Frente de esquerda sem o PT é coisa para a direita ver 4

Lutar pela bandeira do “Lula livre” não impede que o Haddad lidere uma pauta oposicionista com a responsabilidade de quem disputou a presidência da República a partir de um programa democrático, republicano e moderado.

Que o PT errou muito isso até muitos petistas não sectários estão carecas de saber. Assim como acertou muito também. Aliás, não seria exagero algum afirmar que o Brasil com o PT, mesmo antes do partido eleger Lula presidente, incluiu várias pautas caras na sociedade brasileiras que eram completamente estranhas ao país pré-PT.

Nesse sentido, é um equívoco monumental alguns partidos de esquerda acharem ser possível a construção de “Frente de Esquerda” isolando o PT. Aliás, é mais do que um equívoco: é uma desonestidade histórica com o partido.

Nesse sentido, Fernando Haddad está correto ao afirmar que “Frente de esquerda sem o PT ou é miopia ou uma esquerda que não é tão esquerda assim”.

O ex-candidato petista a presidente da República, derrotado no segundo turno por Jair Bolsonaro, fazia alusão à articulação encabeçada por Ciro Gomes (PDT), que conta ainda com o PCdoB e setores do PSB.
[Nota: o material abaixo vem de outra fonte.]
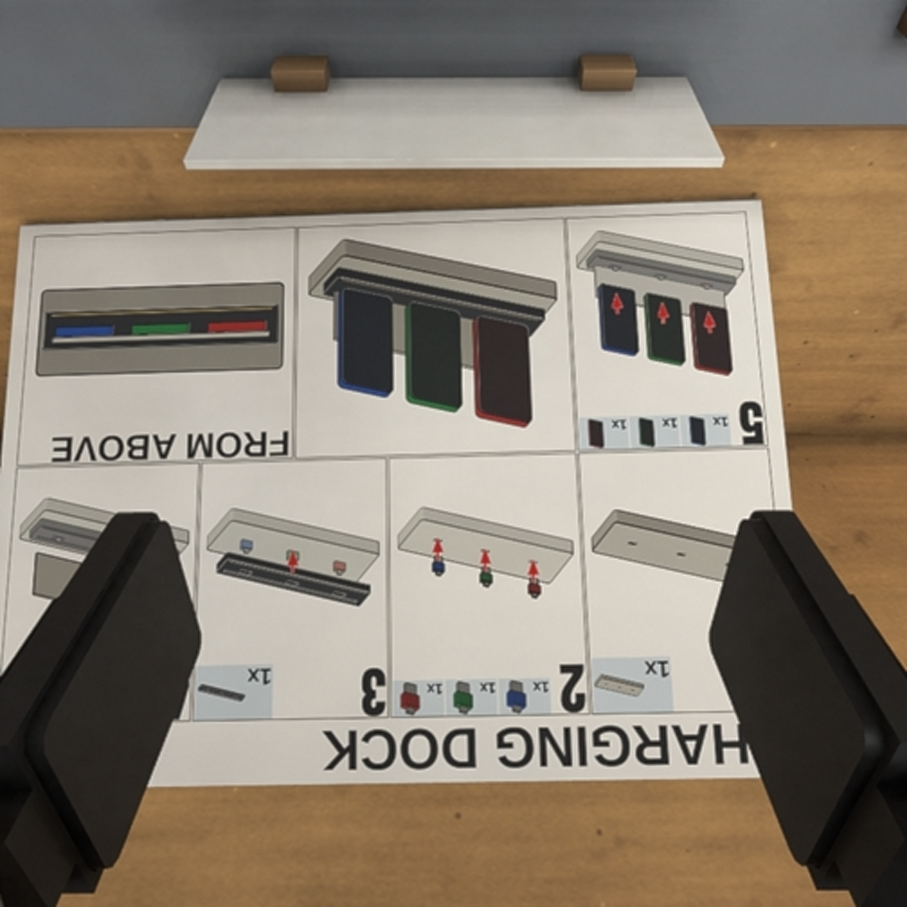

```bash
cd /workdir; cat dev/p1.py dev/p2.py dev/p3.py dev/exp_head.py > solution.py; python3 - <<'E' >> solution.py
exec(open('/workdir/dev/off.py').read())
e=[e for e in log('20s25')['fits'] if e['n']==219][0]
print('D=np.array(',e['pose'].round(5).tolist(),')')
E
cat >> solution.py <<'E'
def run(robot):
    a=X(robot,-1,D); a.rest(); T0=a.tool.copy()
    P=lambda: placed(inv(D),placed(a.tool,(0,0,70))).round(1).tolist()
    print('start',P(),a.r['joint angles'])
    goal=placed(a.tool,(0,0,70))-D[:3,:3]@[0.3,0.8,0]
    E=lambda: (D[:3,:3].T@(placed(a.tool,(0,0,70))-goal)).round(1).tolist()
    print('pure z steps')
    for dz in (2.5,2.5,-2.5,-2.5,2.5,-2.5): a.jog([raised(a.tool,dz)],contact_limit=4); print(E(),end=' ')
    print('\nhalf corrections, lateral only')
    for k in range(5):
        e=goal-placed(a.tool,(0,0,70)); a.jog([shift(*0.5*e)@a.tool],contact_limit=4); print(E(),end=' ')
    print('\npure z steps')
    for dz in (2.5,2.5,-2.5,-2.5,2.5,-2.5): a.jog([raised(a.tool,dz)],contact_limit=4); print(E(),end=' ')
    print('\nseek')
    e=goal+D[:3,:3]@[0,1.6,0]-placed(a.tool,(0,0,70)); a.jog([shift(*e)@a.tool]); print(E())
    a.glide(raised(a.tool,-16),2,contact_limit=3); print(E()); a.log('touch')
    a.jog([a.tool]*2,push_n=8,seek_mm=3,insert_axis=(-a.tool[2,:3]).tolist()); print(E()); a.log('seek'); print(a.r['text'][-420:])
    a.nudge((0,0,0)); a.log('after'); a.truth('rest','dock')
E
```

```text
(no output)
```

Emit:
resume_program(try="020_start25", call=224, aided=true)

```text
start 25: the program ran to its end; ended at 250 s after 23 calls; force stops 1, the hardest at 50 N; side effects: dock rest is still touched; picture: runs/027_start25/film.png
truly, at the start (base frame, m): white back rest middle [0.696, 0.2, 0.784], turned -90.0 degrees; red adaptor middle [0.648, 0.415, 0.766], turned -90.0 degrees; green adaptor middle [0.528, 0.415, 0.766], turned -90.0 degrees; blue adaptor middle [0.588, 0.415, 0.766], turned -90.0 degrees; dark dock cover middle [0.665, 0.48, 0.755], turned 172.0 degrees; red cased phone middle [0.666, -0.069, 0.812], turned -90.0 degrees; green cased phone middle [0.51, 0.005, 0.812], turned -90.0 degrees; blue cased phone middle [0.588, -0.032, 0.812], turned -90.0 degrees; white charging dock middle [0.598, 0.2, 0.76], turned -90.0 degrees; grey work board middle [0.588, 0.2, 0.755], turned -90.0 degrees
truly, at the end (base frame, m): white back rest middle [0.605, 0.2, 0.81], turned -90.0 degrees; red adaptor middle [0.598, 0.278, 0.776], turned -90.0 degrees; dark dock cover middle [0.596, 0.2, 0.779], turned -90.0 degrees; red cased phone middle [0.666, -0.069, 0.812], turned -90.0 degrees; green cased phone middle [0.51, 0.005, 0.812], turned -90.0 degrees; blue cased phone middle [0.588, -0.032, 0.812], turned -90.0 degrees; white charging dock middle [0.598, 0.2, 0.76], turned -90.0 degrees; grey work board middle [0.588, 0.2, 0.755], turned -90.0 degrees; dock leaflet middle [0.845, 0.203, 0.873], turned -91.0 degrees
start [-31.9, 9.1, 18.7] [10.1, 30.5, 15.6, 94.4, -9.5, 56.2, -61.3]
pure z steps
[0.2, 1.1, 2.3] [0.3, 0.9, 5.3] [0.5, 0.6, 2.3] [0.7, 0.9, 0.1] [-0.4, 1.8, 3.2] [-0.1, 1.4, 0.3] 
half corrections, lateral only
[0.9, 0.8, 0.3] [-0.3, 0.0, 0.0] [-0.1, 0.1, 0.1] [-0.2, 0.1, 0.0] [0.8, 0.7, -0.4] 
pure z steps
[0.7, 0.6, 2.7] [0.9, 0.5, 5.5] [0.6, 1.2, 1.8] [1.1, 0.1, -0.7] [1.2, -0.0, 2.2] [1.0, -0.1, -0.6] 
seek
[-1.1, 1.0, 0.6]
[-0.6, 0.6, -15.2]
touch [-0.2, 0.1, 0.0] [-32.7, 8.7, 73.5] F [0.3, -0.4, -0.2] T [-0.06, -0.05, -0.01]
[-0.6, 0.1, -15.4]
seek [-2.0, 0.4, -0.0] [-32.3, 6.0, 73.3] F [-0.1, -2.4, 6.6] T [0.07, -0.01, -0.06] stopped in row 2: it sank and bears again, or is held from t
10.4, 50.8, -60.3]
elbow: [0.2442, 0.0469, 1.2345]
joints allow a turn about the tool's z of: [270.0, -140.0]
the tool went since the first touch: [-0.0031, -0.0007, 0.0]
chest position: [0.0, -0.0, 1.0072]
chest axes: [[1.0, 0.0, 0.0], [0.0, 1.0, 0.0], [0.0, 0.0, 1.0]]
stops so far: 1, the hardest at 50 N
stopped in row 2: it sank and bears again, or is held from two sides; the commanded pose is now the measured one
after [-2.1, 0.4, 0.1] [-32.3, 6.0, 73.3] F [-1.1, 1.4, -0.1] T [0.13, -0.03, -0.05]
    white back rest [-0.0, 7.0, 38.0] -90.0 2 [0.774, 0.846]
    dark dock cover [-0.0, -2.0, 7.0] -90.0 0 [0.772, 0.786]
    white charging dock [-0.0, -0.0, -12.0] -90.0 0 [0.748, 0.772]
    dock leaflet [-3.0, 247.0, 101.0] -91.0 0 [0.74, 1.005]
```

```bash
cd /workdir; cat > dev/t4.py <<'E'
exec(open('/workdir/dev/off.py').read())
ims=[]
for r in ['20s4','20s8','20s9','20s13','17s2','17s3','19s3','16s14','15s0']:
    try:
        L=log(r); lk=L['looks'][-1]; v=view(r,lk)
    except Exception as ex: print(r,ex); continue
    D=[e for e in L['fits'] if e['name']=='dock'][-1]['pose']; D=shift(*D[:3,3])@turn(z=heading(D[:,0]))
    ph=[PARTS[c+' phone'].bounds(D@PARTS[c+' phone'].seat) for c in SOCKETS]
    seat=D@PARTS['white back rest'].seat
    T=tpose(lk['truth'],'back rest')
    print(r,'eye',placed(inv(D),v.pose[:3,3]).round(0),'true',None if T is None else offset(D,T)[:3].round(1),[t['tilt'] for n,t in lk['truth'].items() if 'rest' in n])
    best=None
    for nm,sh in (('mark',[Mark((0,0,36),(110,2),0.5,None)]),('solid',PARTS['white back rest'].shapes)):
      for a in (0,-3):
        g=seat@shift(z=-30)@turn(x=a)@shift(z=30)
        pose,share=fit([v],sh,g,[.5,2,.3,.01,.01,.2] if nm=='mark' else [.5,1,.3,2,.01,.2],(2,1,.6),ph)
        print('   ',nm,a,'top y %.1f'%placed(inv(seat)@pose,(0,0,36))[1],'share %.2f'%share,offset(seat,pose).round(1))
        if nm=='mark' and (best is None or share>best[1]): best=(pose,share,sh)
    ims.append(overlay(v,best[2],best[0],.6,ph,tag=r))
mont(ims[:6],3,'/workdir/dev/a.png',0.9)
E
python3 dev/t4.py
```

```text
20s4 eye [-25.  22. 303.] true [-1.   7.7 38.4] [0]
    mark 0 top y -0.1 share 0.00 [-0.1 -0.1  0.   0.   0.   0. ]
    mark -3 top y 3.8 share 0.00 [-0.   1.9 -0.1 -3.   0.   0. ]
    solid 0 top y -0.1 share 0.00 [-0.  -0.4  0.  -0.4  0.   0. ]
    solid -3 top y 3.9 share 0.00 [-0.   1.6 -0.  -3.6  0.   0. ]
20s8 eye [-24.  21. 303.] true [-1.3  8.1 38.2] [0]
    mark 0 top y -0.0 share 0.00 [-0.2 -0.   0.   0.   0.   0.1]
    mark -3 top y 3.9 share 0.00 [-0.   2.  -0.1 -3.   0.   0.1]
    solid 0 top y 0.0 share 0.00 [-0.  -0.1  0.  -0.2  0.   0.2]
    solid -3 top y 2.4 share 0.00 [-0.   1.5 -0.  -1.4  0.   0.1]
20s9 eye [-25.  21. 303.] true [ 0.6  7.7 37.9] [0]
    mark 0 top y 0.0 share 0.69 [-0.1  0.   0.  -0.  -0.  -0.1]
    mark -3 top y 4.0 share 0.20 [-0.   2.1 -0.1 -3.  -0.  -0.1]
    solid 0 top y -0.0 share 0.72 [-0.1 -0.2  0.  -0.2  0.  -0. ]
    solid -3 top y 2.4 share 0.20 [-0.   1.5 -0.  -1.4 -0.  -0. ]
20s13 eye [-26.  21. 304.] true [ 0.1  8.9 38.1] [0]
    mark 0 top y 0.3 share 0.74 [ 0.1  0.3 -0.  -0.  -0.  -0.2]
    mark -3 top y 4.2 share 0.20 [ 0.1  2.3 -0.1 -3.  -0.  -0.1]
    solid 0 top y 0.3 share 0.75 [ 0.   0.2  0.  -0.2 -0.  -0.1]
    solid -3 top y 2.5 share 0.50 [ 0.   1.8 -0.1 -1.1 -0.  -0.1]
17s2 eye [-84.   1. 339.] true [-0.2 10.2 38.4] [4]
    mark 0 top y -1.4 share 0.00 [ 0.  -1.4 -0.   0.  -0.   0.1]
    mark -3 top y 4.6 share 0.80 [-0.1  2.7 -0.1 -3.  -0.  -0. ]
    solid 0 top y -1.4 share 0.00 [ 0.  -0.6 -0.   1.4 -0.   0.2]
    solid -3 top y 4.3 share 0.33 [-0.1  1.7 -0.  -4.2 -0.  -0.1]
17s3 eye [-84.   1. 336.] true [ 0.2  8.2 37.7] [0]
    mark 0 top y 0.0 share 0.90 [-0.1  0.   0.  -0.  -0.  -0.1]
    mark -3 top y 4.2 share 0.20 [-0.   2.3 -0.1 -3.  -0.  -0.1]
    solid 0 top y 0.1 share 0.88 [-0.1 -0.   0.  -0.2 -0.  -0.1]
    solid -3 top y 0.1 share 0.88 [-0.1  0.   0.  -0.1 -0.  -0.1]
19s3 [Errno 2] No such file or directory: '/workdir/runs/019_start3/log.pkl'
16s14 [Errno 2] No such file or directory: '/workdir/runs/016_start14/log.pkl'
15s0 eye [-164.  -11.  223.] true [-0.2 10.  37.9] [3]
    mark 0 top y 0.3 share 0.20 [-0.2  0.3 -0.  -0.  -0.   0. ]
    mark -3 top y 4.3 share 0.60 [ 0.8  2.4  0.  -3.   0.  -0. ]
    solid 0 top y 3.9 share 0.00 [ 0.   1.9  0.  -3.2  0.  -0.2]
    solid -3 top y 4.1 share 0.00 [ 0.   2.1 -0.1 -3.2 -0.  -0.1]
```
Mas, se por um lado Haddad está correto na sua ironia sobre a tal “Frente de Esquerda” sem o PT, por outro erra ao não assumir de uma vez por todas o papel de líder da oposição da esquerda democrática ao futuro governo.

Lutar pela bandeira do “Lula livre” não impede que o Haddad lidere uma pauta oposicionista com a responsabilidade de quem disputou a presidência da República a partir de um programa democrático, republicano e moderado.

Ao ficar vacilando na sua condição de liderança de oposição, Haddad cria um vácuo que aos poucos vai sendo ocupando por atores como Ciro Gomes e outros.

Não é demais lembrar que o próprio Lula já “lançou” Fernando Haddad como principal liderança oposicionista logo após o resultado do segundo turno da eleição presidencial. Deve o petista, portanto, tomar para si o papel que a eleição de 2018 lhe deu ou vai perder o bonde da história para algum aventureiro de esquerda ou disfarçado de esquerda, o que é pior.

Enfim, a verdade é que “Frente de Esquerda” sem o PT, de esquerda de fato não é.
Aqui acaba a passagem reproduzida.